It's time to Negotiate my Split with my Rainmaker, What do I do?

Commission as found in the dictionary

I received a question from a buyer’s agent who was in the process of renegotiating with her team lead.  She had some great questions that a lot of team members wonder but rarely ever speak about.  I thought it would help others to post our dialogue (personal information removed). 

Question: I have been a realtor for 18 months.  I sold 10 homes and closed 4 rentals before joining a team.  My team consists of two people.  I am the buyers agent and my team leader is the listing agent, who generates the bulk of the business. 

My deal was simple, I work with buyers and take it from contract to close.  I can take listings of friends and family on a case by case basis and all the closed deals and therefore people remain the “property" of the team.  My starting split was 50/50 and my percentage would increase 5% for each million dollars in sales I surpassed.  I would cap at 75%.  My anniversary is in two days and I have sold $3,500,000 worth of property which represents 24 sales.  Of the 24 sales, 9 of them were from my own advertising and referrals.  

I wanted a better split so I requested a 65/35 split for the first three million and 75/25 thereafter.  My team leader countered at 60/40 for the first two million and then 65/35, 70/30, 75/25 for the next three tiers. capping at the 75/25. Is this fair?

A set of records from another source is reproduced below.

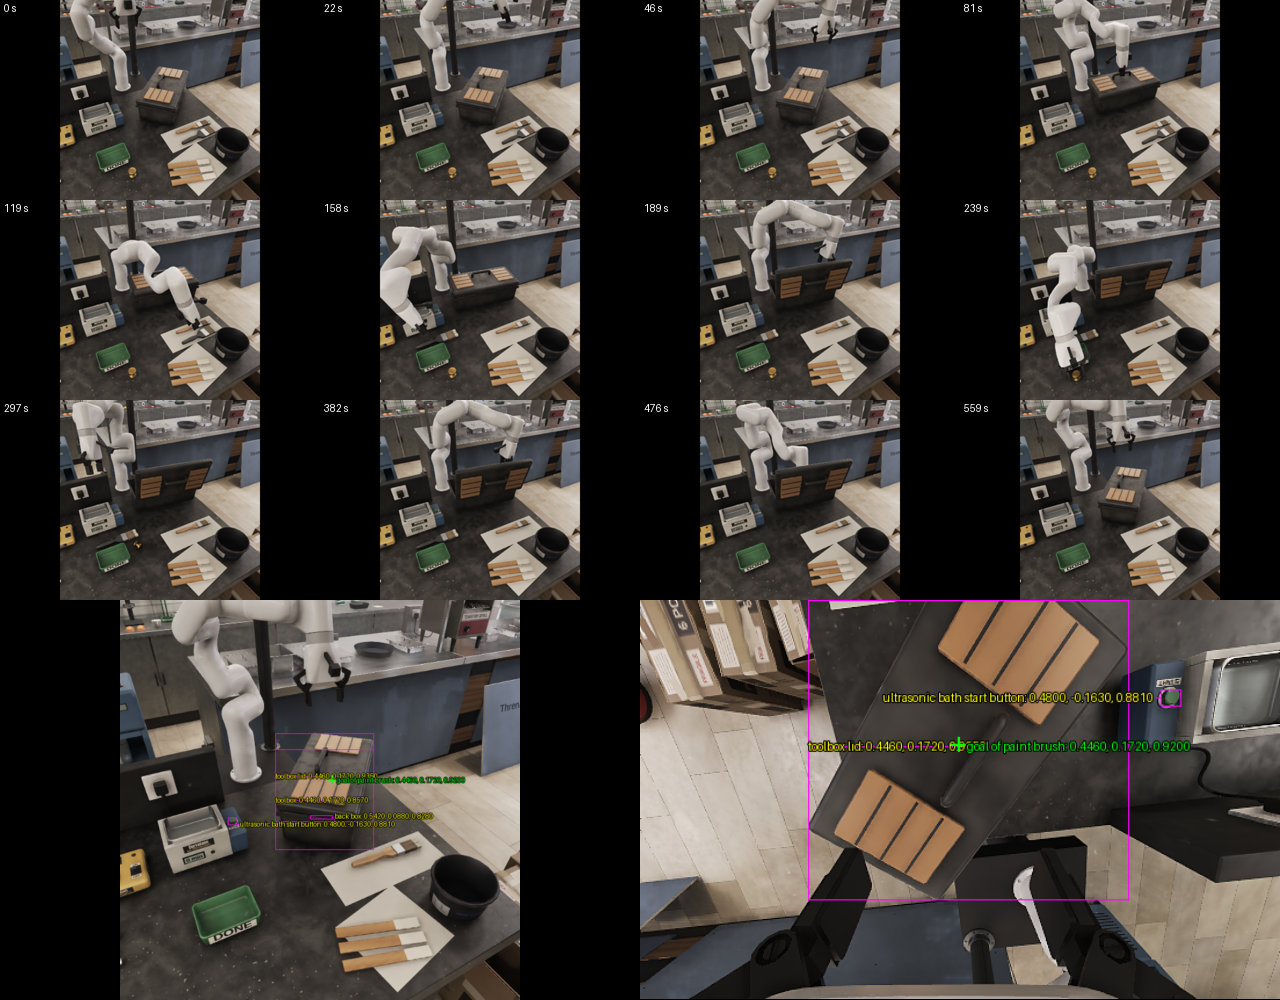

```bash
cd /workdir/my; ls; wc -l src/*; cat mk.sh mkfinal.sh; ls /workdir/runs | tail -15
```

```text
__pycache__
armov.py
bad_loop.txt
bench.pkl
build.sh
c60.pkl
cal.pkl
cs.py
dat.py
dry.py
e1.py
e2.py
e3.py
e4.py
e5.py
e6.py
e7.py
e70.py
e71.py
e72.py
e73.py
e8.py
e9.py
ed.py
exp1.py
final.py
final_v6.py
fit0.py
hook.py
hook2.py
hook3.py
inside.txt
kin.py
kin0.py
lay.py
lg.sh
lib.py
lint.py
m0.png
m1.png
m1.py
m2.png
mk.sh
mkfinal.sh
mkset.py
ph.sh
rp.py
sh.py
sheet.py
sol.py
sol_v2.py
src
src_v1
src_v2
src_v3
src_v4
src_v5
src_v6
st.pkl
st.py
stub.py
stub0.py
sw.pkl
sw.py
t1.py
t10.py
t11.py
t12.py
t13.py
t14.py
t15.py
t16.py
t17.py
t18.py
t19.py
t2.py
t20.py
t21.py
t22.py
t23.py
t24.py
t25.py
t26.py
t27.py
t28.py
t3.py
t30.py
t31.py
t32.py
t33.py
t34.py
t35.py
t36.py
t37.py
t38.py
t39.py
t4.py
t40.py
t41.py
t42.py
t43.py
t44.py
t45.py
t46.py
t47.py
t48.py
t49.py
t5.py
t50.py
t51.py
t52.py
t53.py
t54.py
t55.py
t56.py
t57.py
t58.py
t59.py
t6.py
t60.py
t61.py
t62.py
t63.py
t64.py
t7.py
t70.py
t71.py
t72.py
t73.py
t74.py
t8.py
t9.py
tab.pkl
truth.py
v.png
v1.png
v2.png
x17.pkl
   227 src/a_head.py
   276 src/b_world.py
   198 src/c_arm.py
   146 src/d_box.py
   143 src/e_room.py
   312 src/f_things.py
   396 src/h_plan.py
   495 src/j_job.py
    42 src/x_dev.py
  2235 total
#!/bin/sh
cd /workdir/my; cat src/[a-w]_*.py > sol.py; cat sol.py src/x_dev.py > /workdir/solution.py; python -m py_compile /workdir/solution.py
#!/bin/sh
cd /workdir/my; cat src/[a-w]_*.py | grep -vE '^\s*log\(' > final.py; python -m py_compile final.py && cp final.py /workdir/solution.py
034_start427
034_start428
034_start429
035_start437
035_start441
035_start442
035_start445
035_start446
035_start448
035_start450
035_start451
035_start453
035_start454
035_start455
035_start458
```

The other issue relates to who keeps the leads.  I want to request that the language be changed to say that if I leave the team and do business with previous clients, the team will get a 25% referral. My plan for now isn’t to leave the team, but I want to make sure I am protecting my future.  Is this fair?

- Sincerely, Unsure Agent

Response from Brett @ Nekst:  When it comes to the split, it will vary by market and what your "rainmaker" is bringing to the table to help you develop.  If you're working for the top agent in the market, you should be happy to accept a lower split since you will learn so much. With you being two years into the business and receiving 63% of your sales from your team leader, I'd say it makes a lot of sense to stay with your team for at least another year.  During this time, however, make sure you are taking the necessary steps to allow for an easy exit as an independent agent, should that be your goal.   

Based on the two splits above, should you sell $5,000,000 (assuming 3% commission) you would make $103,500 with your split and $99,000 on your rainmaker's proposed split.  Either way, you're arguing over $4500 which could easily be made up for through 1 additional sale.  I wouldn't care so much about the split in this case.  I recommend you focus on what coaching or activities your team can offer that will lead to one or two additional sales.

As for protecting your database... I am much different than most team owners.  I personally run my own sphere and any leads I help generate for my team stays with the buyer's agent.  I try to develop my buyers agents so that they will do their own marketing and become rainmakers themselves.  This is completely counter intuitive to what most coaches teach, but my goal is to get them as successful as possible and earn their loyalty.  Every great buyer's agent will one day go off on their own.  If I can still earn a smaller portion of income by housing them within my brokerage, fantastic.  So unfortunately I can't respond in a manner where I have a "shared mindset" with your boss.

Here is the best advice I can give when it comes to leads.  Keep your own database outside of your rainmaker.  If you want to offer a 25% referral fee should a past customer use you, that's great.  But who is going to track your sales to make sure you're following through on your promise?  At the same time, after you've worked your butt off for a client who wanted to see 100 homes over 24 months, are you still going to be forthright in offering that fee?  Rarely do I see these kind of referral relationships lasting more than a year.  On top of all this, what the team wants to maintain in the shortterm are the referrals from these folks, since it's the friends and family of recent client who are more likely to buy/sell over the next 5 years.  

I would suggest that you negotiate this:

  • Every lead/client you generate through one of your own resources belongs to you
  • Every lead/client who came to you through one of the team's marketing efforts belongs to the team
  • If you leave the team, you promise not to market your business to any clients that belong to the team
  • But - should you no longer be with the team and a past client reaches out, you are permitted to work with the client since the "team" failed to properly market to and retain that client for themselves  

Spend this year building your own list of clients in your personal database.  Build yourself a personal website and start putting out blog content so you can easily be found when someone googles you.  Pretend you're an independent agent who accepts leads from the team so that when you finally shed your team for good, it will be seamless.